Highland Lightning

At the time of writing, I was enjoying a near four-hour train journey from Glasgow to Inverness cutting through the Scottish Highlands. I have been here before; the area’s majestic beauty does not take me by surprise…and yet it does. The brooding hills and mountains, the colourful heathers, the clouds’ shadows sweeping across the bracken. Even the view from outside our chapel continues to fascinate me, and that is not so stunning as these moody glens, haunted by the ghosts of ancient Gaels and haughty stags. It was all so very romantic.

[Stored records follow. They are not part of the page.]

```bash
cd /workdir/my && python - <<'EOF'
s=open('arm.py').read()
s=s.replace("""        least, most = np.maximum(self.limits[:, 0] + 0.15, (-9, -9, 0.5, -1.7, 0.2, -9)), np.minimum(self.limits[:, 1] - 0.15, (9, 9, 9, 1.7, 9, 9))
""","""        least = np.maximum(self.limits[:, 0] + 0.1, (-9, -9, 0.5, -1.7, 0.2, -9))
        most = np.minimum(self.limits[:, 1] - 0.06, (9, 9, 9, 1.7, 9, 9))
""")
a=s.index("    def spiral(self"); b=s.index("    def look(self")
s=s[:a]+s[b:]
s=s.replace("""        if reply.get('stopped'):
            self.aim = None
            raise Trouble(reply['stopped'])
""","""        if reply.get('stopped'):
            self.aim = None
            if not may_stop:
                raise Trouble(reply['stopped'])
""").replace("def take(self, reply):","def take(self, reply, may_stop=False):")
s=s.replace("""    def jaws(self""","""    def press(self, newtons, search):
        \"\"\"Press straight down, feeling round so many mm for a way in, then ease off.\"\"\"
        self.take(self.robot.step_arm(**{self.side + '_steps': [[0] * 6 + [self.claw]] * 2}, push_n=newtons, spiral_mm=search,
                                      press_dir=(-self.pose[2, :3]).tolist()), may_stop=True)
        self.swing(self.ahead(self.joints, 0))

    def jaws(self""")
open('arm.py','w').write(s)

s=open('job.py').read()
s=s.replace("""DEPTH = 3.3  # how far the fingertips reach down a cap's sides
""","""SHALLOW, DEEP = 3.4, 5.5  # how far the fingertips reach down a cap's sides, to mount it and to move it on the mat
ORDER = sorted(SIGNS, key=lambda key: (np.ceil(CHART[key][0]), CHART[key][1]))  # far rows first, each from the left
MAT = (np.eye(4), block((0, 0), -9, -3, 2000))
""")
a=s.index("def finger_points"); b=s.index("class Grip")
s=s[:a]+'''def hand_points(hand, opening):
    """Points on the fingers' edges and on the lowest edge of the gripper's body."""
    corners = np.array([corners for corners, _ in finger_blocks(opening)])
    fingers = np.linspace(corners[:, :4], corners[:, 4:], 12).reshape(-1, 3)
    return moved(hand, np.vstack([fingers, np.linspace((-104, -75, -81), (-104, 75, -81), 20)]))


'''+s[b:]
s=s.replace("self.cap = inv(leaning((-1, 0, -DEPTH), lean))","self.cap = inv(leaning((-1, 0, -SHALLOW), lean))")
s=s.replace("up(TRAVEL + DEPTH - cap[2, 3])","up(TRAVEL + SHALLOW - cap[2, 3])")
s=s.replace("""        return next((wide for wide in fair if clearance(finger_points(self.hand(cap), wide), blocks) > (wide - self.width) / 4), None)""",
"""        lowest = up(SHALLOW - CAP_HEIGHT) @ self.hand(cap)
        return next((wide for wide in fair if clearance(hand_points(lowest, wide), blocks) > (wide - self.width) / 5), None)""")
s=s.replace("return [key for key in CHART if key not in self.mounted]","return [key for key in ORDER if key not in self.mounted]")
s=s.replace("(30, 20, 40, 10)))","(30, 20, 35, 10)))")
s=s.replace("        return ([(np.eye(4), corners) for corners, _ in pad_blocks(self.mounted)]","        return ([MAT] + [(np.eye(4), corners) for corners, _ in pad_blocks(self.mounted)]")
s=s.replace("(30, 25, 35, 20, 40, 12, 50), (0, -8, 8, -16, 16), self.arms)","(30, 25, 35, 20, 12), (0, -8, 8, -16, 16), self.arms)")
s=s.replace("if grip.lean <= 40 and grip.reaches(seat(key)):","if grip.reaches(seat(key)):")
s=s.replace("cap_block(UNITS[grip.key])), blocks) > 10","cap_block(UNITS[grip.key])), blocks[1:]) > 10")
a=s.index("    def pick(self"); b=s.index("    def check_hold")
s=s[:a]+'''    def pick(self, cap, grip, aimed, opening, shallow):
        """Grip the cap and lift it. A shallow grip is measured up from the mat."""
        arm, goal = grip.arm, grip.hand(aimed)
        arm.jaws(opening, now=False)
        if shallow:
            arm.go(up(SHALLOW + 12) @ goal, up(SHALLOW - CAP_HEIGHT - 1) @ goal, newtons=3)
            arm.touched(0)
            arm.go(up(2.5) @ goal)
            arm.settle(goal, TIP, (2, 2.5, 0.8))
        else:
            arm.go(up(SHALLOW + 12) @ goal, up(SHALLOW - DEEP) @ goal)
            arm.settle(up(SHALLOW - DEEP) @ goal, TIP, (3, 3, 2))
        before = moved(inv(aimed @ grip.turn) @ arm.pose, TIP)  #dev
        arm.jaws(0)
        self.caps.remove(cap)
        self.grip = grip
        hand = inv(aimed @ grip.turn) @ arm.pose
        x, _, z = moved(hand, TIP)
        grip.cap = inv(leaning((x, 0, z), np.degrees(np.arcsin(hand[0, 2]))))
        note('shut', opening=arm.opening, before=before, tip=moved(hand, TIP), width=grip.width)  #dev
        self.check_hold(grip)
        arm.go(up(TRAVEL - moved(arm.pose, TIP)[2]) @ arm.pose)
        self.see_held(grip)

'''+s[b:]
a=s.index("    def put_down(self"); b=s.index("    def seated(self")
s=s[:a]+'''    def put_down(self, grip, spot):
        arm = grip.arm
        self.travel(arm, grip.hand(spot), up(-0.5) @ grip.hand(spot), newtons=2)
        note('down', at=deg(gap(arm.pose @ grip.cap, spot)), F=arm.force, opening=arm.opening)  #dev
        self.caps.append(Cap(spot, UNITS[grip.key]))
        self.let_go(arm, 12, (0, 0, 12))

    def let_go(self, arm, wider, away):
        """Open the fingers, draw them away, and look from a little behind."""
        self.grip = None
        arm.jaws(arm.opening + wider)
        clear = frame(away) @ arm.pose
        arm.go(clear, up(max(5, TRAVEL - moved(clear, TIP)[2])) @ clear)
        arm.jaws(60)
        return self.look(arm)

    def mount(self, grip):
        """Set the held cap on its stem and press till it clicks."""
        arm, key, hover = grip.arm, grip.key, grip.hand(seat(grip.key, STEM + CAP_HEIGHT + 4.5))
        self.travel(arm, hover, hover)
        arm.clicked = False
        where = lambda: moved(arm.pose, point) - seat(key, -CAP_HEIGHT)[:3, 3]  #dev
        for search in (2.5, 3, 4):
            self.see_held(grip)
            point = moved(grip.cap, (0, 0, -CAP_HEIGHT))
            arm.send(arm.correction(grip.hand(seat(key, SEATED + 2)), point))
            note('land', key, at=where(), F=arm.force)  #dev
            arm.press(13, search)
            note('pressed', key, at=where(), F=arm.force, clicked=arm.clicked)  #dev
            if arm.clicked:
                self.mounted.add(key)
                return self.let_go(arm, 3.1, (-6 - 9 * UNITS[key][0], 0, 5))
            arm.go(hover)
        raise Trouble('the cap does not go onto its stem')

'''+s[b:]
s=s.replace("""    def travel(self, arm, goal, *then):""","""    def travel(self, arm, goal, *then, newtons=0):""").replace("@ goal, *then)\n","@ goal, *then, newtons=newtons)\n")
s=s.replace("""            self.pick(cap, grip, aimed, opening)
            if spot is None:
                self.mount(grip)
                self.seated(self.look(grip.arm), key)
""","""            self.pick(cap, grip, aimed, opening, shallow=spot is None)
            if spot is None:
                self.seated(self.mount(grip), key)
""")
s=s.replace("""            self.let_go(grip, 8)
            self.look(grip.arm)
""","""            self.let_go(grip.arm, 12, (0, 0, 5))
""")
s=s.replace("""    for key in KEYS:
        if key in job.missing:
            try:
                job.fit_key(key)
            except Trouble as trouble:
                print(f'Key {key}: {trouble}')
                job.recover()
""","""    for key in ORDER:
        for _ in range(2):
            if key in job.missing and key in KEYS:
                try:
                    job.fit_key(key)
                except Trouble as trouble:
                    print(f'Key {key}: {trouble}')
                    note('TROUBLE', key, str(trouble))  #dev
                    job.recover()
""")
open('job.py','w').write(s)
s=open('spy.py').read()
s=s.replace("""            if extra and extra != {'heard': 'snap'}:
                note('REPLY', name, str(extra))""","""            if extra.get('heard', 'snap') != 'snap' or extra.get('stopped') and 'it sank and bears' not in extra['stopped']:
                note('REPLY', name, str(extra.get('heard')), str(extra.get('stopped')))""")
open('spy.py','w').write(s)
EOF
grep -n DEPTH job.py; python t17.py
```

Somewhere along that splendid Highland route, however, and a signal box was struck by lightning, rendering the whole line unusable. So from Perthshire to Inverness, we travelled on coaches, adding an hour to the journey. It meant we spent even more time gazing at those mountains, and my anticipated Spag Bog would not be enjoyed till after 8.30. We might romanticise the natural world, but it can also inconvenience us, or worse. Many of those alpine valleys and peaks were caused by God’s watery judgement; the natural world lies under a curse resulting from its Caretaker’s careless rebellion. That lightning strike, still a part of the natural world we rail-users had been so keen to admire, caused us an hour’s delay.

The new heavens and the new earth will be even more splendid than the old, but without the red teeth and claws, the disruptions, the imbalances, and the hazards. Might the new earth’s lightning be as beautiful as the old’s, while posing no danger at all? Might the lions and leopards be as spectacular there but with a docility that even a child might play with them?

But as it is written:

“Eye has not seen, nor ear heard,

Nor have entered into the heart of man

The things which God has prepared for those who love Him.” (1 Cor 2:9)

Behold the natural splendour of our earth, but anticipate the supernatural splendour of the next.